Vivian was blowing her nose. “Registration number?”

“I didn’t think you’d seen it, love.” He held her at arm’s length. “And incidentally, thank you.”

“For what?”

“For hiring Pete Apted, Q.C.”

She looked confused. “Who?”

It wasn’t Vivian? Who, then?

He said to Melrose and Wiggins, who’d left the bar with his hot toddy, “We need to go back to Castle Howe.” Melrose was up in a flash. To Trueblood he said, “You two stay here. We’ll take Fang.”

3

“Helen Viner,” said Melrose. “Why didn’t I see it?”

“For the same reason Adam Holdsworth didn’t. For the same reason Alex could look at her almost as a surrogate mother,” said Jury, as the Jaguar left the hamlet of Boone.

“What’ll she do, sir, do you think?”

“I’ll tell you exactly what I think she’ll do, Wiggins: I think she’ll try and bluff it out. She’s convinced she has so much influence with Adam Holdsworth and that she’s so indispensable to Castle Howe—which she, not Colin-Jackson, runs—why give up now?”

“There’s no hard evidence,” said Wiggins.

“None,” said Jury.

“She murdered two people outright and was responsible for the deaths of two others. She may have ruined the lives of two children.” He paused. “I don’t think the motive was money alone.”

Wiggins half-turned to look at him; Jury said nothing.

Melrose was thinking of his own conversation with Helen Viner. “She loves control; to her, it’s food and drink. She feeds on it.” He raised his eyes to watch the gray, scudding clouds. “You know who she reminds me of? Coleridge’s Geraldine.”

“Geraldine?” asked Jury.

“In ‘Christabel.’ The demon, the vampire-rapist. Helen Viner plays on sexual needs and fears. Do you really think she’s had her last taste of blood?” He paused. “Somewhere I heard that when Byron read ‘Christabel’ aloud, Shelley was so terrified he ran screaming from the room.” Through the windscreen Melrose saw, in the distance, the plinth that marked the Castle Howe driveway. “No hard evidence? She should be shot.”

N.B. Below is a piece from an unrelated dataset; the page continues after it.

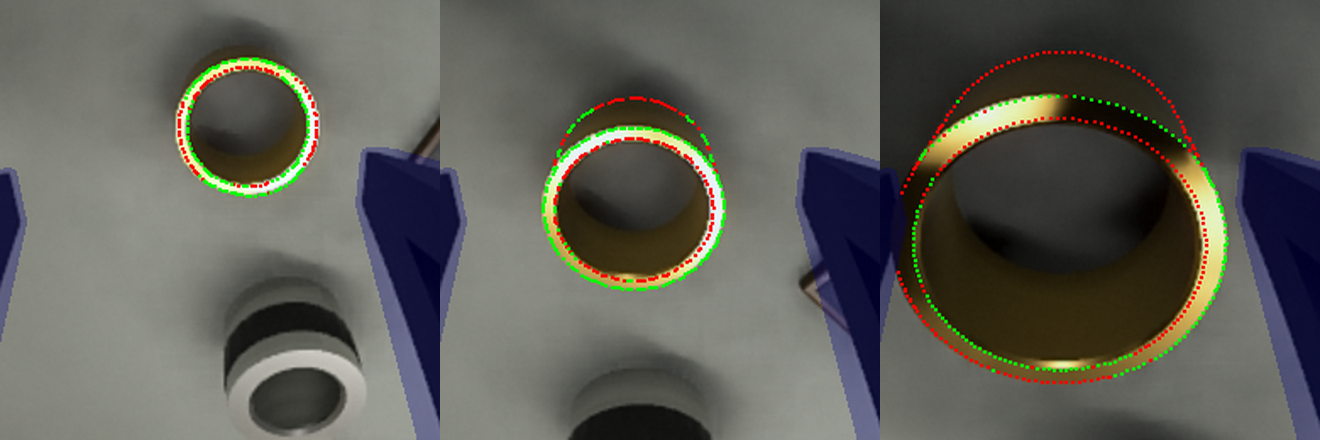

“My words exactly,” said Jury.

44

Lady Cray was still sitting on the bench overlooking the deep lawn and gardens, watching many things.

She was watching the clusters of daffodils down there near the stone cottage swaying, but hardly “dancing” (Wordsworth
would
exaggerate so) in a stiff breeze that made her grip the collar of her lightweight coat.

She was watching as Adam Holdsworth played his newest, silly-arse game (the one the sergeant had taught him) of flying his wheelchair down the grassy incline, whooping all the way, waving to her after he turned; he started buzzing up the lawn again, only to repeat the process. Once, he had come close to ramming into the doctor’s cottage. She shook her head.